Cela dit, en terme de perspective, nous allons apporter notre contribution jusqu’à ce que cette transition, même si elle doit se prolonger, permette au retour rapide à l’ordre constitutionnel pour notre pays qui a trop souffert depuis son indépendance jusqu’à ce jour. Car, si la situation persiste, il y aura encore des exilés et le désespoir va s’installer et placer le Tchad dans une situation d’impasse politique. Et cette impasse ne va profiter ni au pouvoir, ni à l’opposition, ni à la société civile et moins encore au peuple tchadien.
Pour ce qui est de la transition en question, quelle est votre analyse et votre situation personnelle ?
Ma situation personnelle n’est vraiment pas satisfaisante même étant donné que j’assume le poste du conseiller aux droits de l’homme du Chef de l’Etat et l’accompagne dans sa vision pour que le Tchad soit un pays respectueux des droits de l’homme. Je me réjouis d’être là, d’être aux côtés du Président de Transition. Cependant, de mon analyse personnelle, la situation n’est pas à la hauteur des attentes de la population, des acteurs de la société civile tchadienne et de certains partenaires qui sont restés critiques. Tout de même, je salue la main tendue et le pardon qu’a accordé le Président le jour de la fête de Tabaski car c’est un acte important. Je salue aussi son engagement pour l’organisation l’année passée du forum national des droits de l’homme. Mais cela n’exclut pas les critiques à l’égard des autorités de transition puisque ce sont les acteurs d’hier, l’opposition d’hier qui est aujourd’hui avec le Président de Transition, donc il faut une sincérité pour l’accompagner à normaliser la situation du pays. Et il faut l’inclusivité car une partie de la population se sent exclue du processus car si on veut aller à une paix durable, il faut cela et ce qui va permettre d’espérer à l’essor économique du pays.

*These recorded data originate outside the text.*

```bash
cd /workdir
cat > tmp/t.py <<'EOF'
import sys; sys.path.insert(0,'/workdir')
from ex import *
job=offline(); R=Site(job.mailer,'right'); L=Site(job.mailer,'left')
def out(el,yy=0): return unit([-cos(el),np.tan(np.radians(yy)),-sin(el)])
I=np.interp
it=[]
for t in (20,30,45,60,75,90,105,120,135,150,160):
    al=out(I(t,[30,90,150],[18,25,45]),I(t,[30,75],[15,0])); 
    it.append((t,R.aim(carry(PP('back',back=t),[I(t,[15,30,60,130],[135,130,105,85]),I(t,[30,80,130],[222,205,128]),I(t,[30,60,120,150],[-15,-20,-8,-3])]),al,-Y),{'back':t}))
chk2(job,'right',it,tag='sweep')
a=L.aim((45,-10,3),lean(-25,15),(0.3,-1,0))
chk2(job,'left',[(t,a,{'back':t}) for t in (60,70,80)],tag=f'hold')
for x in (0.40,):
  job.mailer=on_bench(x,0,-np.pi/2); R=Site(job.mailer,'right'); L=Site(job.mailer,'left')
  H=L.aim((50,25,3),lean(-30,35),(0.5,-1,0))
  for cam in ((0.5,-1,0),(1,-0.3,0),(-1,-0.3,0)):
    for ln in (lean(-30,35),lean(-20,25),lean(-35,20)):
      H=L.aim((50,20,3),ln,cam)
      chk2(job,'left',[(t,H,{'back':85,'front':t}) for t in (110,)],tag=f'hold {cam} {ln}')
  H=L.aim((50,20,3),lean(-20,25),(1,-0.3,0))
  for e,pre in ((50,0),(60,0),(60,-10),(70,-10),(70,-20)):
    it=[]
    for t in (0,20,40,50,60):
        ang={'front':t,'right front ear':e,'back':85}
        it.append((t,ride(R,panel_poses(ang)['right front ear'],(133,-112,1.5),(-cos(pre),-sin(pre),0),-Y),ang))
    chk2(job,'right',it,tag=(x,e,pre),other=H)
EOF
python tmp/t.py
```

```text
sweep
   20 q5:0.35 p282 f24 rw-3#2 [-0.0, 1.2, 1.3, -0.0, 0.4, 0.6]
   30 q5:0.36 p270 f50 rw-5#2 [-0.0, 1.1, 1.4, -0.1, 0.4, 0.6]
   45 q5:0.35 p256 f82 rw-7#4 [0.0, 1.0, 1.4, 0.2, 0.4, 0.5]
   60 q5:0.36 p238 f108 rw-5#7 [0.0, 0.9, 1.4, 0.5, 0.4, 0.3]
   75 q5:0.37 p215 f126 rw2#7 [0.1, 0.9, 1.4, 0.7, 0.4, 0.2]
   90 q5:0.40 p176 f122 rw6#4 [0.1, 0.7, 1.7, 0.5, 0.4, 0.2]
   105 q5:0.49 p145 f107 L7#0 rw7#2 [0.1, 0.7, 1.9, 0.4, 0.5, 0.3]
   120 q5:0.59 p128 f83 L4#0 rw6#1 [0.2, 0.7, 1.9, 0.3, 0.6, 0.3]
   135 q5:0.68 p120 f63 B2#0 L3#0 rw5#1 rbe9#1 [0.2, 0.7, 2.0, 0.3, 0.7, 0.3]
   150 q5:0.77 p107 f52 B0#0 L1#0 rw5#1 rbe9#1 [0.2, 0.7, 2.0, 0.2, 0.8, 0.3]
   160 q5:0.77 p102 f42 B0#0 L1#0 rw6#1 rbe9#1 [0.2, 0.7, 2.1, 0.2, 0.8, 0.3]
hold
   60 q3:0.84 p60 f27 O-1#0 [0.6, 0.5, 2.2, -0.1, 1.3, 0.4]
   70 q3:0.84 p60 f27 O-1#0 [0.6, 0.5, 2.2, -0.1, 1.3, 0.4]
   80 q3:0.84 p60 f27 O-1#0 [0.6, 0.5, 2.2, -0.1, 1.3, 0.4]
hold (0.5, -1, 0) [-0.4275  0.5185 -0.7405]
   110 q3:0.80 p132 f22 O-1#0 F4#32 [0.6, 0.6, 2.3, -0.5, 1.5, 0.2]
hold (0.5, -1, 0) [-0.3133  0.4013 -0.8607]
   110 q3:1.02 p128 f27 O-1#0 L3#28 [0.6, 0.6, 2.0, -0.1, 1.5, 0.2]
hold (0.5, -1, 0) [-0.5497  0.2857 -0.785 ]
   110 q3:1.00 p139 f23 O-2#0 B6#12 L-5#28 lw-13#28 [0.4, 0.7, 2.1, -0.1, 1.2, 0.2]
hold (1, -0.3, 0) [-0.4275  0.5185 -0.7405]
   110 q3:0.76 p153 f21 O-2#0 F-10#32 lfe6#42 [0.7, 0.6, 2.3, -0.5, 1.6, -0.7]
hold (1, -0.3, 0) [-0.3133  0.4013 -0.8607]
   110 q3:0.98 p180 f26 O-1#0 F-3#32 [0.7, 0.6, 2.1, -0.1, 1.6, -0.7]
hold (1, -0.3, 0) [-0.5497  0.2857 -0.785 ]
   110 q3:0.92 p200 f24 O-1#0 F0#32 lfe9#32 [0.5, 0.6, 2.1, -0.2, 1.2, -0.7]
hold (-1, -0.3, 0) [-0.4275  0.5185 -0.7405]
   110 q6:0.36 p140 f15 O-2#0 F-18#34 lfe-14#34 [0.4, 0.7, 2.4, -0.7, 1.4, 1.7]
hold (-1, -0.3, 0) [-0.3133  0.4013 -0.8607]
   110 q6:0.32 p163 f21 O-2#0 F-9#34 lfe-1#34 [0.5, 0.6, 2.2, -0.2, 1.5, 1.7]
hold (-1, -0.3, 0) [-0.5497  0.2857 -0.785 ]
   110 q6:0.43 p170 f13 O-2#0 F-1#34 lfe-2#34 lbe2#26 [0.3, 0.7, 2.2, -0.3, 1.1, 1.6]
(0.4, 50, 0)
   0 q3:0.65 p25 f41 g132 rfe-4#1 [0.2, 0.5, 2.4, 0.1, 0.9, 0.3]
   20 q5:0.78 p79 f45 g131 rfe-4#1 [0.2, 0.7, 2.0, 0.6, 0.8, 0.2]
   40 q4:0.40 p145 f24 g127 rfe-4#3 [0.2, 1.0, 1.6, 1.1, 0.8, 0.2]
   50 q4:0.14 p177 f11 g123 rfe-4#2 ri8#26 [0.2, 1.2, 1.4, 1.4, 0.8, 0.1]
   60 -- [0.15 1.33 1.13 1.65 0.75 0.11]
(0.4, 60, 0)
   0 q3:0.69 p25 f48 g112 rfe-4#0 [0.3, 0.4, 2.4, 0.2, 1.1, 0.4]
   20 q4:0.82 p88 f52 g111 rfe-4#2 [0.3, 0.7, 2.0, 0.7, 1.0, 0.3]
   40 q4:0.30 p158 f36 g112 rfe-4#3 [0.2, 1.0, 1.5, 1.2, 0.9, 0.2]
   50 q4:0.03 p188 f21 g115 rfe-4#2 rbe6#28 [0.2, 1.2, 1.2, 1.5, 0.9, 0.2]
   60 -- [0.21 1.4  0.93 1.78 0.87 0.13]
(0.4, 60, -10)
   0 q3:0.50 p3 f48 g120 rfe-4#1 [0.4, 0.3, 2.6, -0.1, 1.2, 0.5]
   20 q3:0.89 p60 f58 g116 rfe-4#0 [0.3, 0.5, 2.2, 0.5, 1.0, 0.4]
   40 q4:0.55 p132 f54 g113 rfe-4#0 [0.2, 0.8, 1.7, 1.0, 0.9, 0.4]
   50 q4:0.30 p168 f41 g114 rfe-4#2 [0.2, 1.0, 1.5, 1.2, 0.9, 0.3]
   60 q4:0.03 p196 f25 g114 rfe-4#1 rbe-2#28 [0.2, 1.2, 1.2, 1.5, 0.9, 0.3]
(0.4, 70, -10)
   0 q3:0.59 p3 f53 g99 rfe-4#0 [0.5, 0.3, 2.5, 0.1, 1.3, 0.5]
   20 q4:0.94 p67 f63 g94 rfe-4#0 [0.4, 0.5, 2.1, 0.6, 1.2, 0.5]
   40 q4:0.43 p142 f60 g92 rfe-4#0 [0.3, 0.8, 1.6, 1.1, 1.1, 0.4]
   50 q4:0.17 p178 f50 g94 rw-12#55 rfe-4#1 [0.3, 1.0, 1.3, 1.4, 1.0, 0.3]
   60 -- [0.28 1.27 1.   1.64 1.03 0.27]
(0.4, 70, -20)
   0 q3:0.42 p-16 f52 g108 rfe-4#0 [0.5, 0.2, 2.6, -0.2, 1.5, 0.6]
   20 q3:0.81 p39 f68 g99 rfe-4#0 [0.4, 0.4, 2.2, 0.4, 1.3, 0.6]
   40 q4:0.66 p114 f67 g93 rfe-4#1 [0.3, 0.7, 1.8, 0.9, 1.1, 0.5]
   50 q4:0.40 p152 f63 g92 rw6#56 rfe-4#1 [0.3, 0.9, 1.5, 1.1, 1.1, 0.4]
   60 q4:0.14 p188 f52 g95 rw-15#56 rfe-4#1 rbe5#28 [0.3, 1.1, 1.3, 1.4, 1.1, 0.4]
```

Parlant du pardon qu’a accordé le Président de transition, l’on constate que certains chefs de partis politiques et membres de la société civile sont toujours restés en exil. Que faites-vous en tant que conseiller aux droits de l’homme du Président pour que cela puisse être véritablement traduit dans les faits ?
Le parti Les Transformateurs, les leaders de Wakit-Tamma ont leurs rôles à jouer dans la sphère politique tchadienne. Le pardon a été annoncé à l’occasion de la fête de Tabaski et cela a suscité les réactions des différents leaders politiques et de la société civile mais nous pensons qu’il faut vraiment aller au-delà de ce pardon en mettant sur pied une délégation qui doit aller à Washington, en Europe, en Afrique de l’Ouest et un peu partout où se trouvent les exilés des événements du 20 octobre 2022 et dire aux partenaires que nous sommes sincères, nous voulons tendre la main à nos frères exilés en les rassurant à retourner au pays pour un dialogue sincère. Je demande au Chef de l’Etat qui est le garant de la paix et de la stabilité de mettre sur pied une délégation à l’effet pour la cause. Si cet acte n’est pas posé aussi rapidement, nous risquerons de nous éloigner du processus de paix.